If economic injustice is one of the book’s most important motifs, it also gives rise to one of its most important tensions. Human rights proponents, Moyn stresses, must advocate for the “real conditions for the enjoyment of any rights” — the “entitlement to economic welfare” being the most fundamental of these conditions. Indeed, if human rights verbiage aids Western aggression, it is also to blame for tragically ignoring the economic welfare of its own citizens.

But curiously, Moyn doesn’t engage with Marxism, at least one position that might push him toward fully supporting economic emancipation. Many Marxists, to be sure, would endorse Moyn’s lampooning of Ikenberry, not to mention Power and Slaughter. And Moyn writes, perhaps rightly, that many Marxists don’t take human rights seriously enough.
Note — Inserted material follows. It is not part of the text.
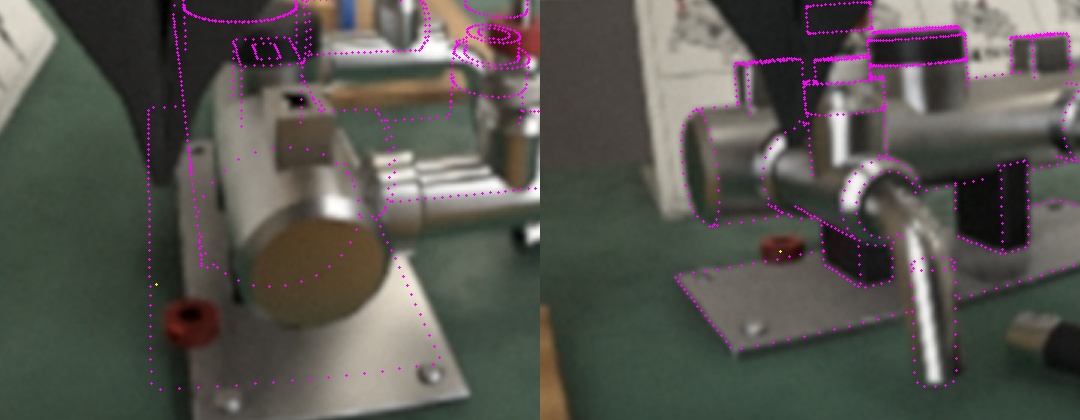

But the ones he mentions — Slavoj Zizek, a Lacanian psychoanalyst, and Robin Blackburn, a historian of slavery — hardly count as Marxists seriously concerned with human rights. Blackburn’s American Crucible, Moyn concludes, “demonstrates that human rights have become so powerful as a moral framework that even Marxists — who once criticized ‘bourgeois’ rights and formalistic abstraction in general as useless for emancipation — now see no alternative but to recalibrate their politics in terms set by the explosion of human rights in our times.”

But the problem with this kind of claim is that Moyn himself never really takes the Marxist criticism of human rights seriously. That Marxist critique might emphasize the connections between human rights, capital, and private property; the need for overcoming individual conceptions of rights in favor of collective ones; or the fact that no human rights campaign has ever stemmed from Article 25 of the Universal Declaration — “the right to a standard of living for the health and well being . . . including food, clothing, housing, medical care, and necessary social services.”

Moyn often appears sympathetic to substantial parts of this critique, but stops short of endorsing its rejection of the bourgeois emphasis on individual rights. At other times, he seems to reject that critique for being too aloof and for not paying attention to the empirical or ethnographic realities of human rights — its workers and its discourse.

Moyn is a brilliant scholar, and in Human Rights and the Uses of History he shows his intellectual heft. He elegantly crashes the parties of human rights cheerleaders of all stripes. He reveals their work in all its misguided splendor. Yet that’s part of the problem: the ease with which he dispatches them suggests that he should’ve taken on a more difficult opponent — like Marxists.

Though its well-written and entertaining victory lap is something to behold given the human rights consensus, Moyn’s book would’ve greatly benefited from engaging his fellow critics on the Left. His history of human rights is a process of truncating its longue durée. But by avoiding Marxism he undoubtedly abridged it too far.